What is the best wireless router?



D-link btw if you are planning to access it on different floors of a house then it won't work. I'm using it for more than 1.5 year now.
 
I have gone through 3 different $100 + routers in the last 6 months. The issues were when running scrapebox on my wireless laptop, the router(s) would just take a shit and stop broadcasting a wireless signal. It was a major pain in the ass and was effecting my ability to use scrapebox successfully.

Well after doing some major research I settled for this: netgear N600
So far it has been 3 days (running scrapebox almost 24-7) with ZERO dropped signals. I haven't had to restart it once aside from upgrading the firmware when I first set it up.
 
That ASUS RT-N56U router for just $125 looks like the best bang for your buck at the moment.

Any here actually own one?
 
That ASUS RT-N56U router for just $125 looks like the best bang for your buck at the moment.

Been using it for the past 6 months it's been pretty good. Router is in the corner of the basement so the main floor and basement get good coverage, 2nd story the signal drops off quite a bit. The desktop on the 2nd story uses the asus usb-n13 wifi card and it's not that good with dropping the connection all the time. Everything else from laptops, ipods, tablet all connect well via G or N wifi modes well but that 2nd story the throughput with any device is poor. Asus updates the bios about every 3-4 months. It has a USB port so you could attach storage if needed for NAS and/or FTP server. The admin interface is a bit odd compared to linksys or netgear. It doesn't have any antenna's so you can orient it either standing up to radiate the signal out horizontally or lay it flat to radiate vertical.

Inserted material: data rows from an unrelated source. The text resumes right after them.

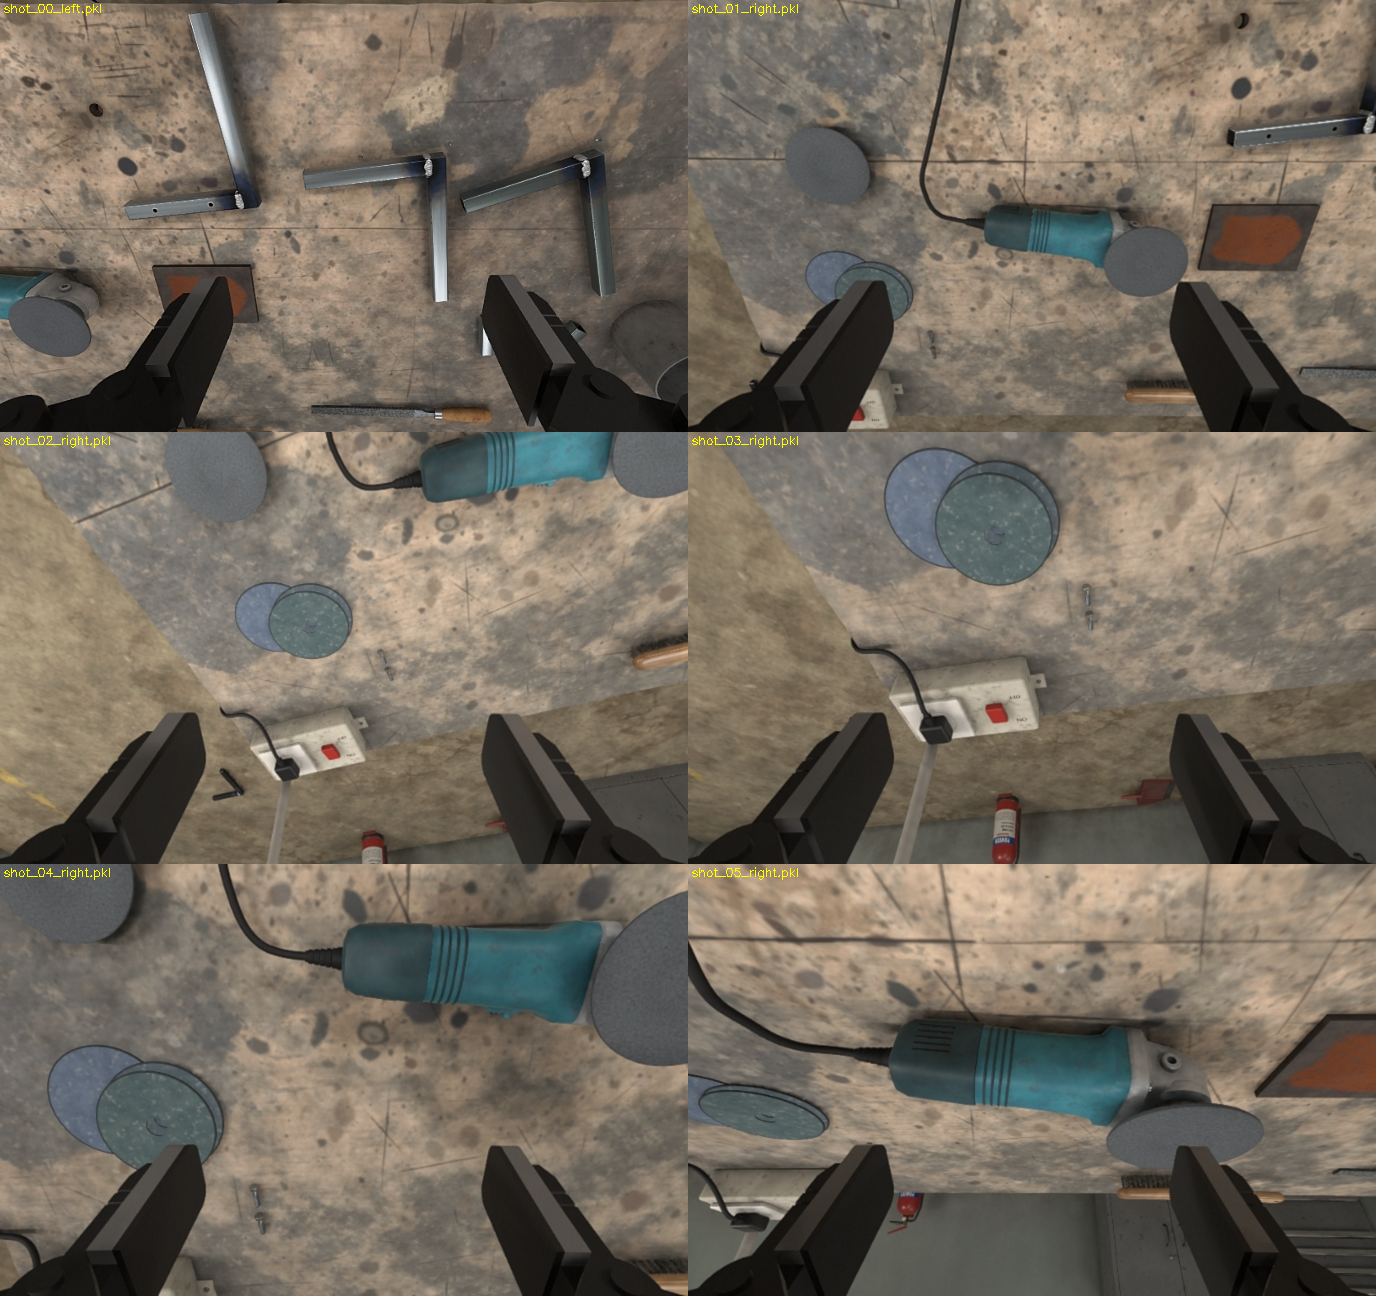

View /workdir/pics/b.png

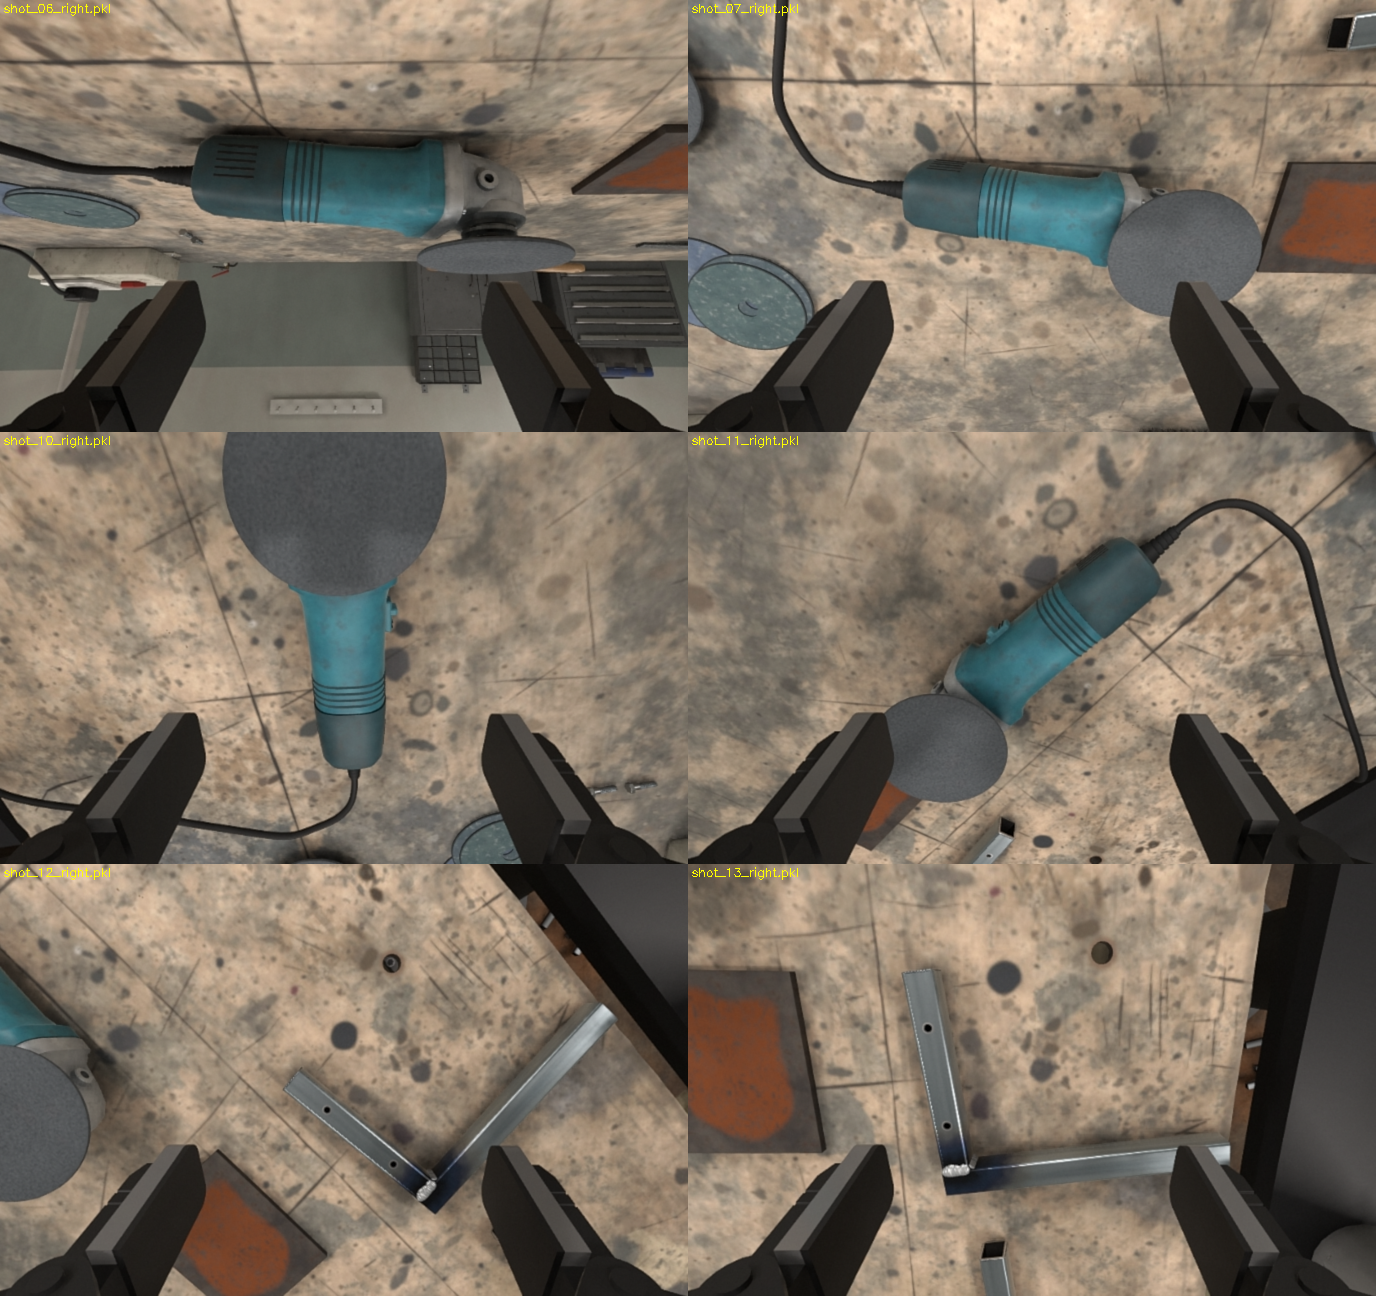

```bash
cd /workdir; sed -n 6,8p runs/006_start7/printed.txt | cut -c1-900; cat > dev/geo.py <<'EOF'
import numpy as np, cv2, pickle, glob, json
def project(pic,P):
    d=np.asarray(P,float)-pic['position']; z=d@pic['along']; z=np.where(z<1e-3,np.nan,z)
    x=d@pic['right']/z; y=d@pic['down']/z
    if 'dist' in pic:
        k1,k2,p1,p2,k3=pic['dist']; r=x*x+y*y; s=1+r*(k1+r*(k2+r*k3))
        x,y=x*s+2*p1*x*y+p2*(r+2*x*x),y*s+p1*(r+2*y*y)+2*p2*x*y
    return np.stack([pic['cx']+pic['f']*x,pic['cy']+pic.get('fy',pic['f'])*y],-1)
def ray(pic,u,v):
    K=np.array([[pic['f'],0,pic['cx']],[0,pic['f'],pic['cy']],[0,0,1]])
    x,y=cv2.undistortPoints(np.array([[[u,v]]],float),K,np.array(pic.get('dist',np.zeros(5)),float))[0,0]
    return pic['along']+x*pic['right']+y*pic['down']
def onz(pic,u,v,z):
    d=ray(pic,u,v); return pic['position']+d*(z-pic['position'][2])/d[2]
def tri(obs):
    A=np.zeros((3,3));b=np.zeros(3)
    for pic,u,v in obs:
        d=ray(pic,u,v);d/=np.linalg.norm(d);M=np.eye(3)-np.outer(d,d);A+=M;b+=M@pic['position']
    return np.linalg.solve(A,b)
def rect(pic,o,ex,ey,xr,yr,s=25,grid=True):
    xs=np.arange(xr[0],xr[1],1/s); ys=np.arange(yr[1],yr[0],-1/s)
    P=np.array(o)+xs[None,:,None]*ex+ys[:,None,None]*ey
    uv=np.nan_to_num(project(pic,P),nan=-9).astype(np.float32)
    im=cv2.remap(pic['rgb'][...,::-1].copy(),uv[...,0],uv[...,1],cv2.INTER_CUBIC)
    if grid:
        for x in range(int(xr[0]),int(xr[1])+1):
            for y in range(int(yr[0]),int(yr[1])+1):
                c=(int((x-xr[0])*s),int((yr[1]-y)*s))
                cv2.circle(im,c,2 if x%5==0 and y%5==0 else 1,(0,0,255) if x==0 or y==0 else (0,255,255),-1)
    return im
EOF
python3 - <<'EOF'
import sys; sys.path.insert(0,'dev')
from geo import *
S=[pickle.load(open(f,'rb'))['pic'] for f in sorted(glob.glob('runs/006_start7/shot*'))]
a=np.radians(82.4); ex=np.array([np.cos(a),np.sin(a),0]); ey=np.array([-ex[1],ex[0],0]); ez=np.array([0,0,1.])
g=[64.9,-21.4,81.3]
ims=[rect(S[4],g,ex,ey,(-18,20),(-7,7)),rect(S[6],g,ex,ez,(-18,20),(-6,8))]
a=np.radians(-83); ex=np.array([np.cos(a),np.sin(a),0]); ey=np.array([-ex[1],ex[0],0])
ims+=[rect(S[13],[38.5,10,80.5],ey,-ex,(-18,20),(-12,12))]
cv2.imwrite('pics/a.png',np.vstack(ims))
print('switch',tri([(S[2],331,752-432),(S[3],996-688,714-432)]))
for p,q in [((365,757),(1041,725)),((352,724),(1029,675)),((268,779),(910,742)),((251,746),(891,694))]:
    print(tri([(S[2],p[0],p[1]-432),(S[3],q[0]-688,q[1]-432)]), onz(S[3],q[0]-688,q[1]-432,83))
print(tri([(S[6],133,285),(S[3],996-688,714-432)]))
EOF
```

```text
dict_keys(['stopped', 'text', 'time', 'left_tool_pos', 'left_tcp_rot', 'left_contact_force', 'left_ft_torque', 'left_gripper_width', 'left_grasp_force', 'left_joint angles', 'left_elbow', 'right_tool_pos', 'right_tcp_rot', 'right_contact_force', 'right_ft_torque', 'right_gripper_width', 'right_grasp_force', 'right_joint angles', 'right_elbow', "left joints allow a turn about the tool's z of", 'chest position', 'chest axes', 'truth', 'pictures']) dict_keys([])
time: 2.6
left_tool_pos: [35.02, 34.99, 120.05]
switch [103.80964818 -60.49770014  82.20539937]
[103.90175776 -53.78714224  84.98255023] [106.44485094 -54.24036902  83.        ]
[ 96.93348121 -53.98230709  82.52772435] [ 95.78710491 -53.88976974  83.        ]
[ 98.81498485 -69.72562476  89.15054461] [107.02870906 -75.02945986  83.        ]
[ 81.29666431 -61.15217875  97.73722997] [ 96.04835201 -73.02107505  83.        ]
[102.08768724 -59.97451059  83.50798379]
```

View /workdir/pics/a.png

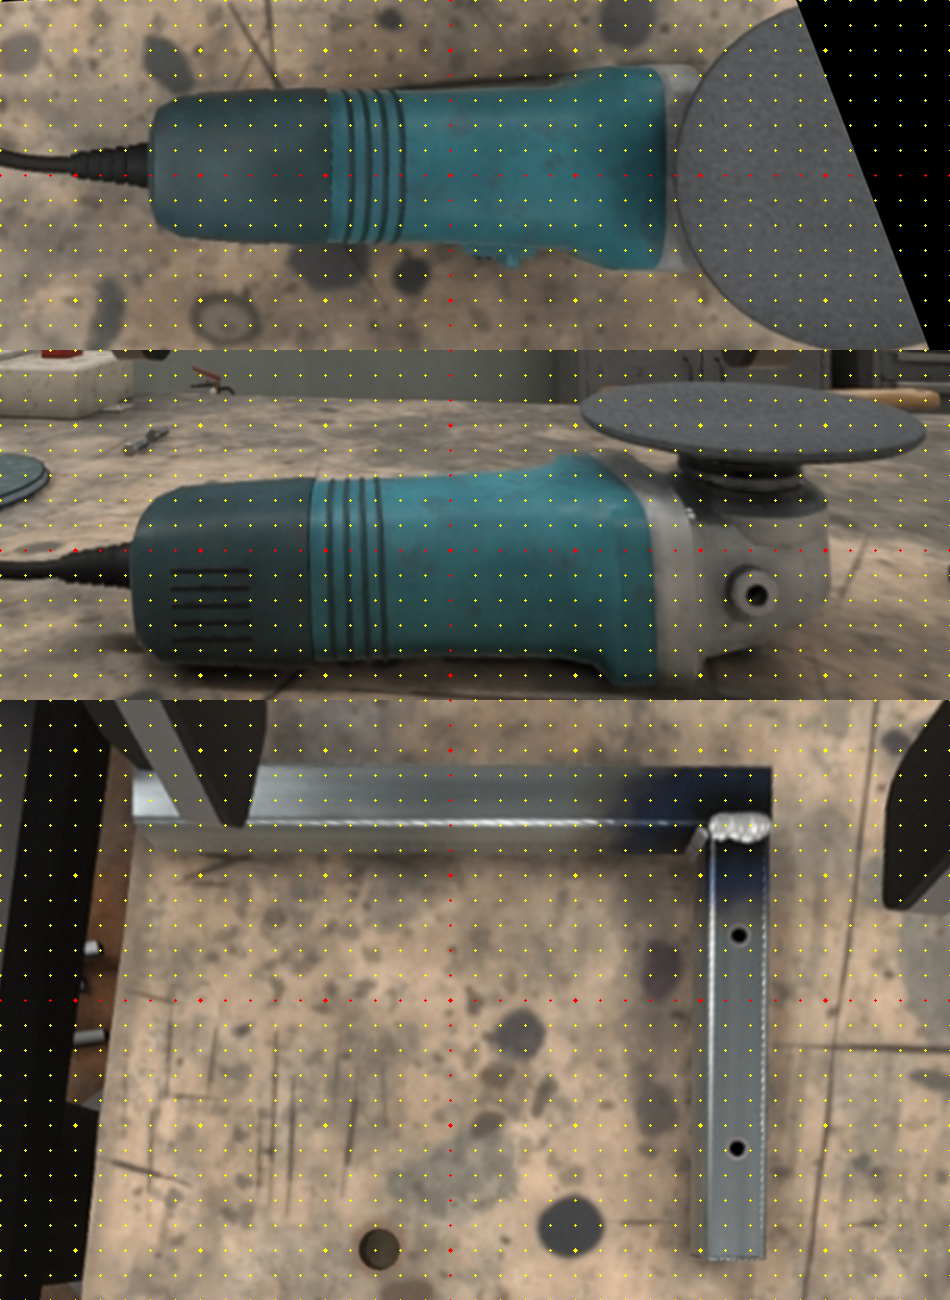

I went through looking at a bunch of higher end routers including Netgear's the SOHO Cisco models. Comes down to what you really want from a security standpoint IMO, otherwise buy multiple cheap routers. For my second story connections the plan is use some powerline adapters for either a direct connection or add another wifi router extended from the asus router.
 
I'm going through the same search right now. Seems like a lot of the high end, new models all have issues with dropped connections, either wireless or wired.
 
What does the firmware have to do with anything?

It is the "operating system" on the router. Some are proprietary pieces of shit that can't handle large amounts of connections, hog resources, and/or crash all the time. DD-WRT and Tomato are linux based, don't crash, and add many features of more expensive routers. The only time my router gets restarted is when my power goes out.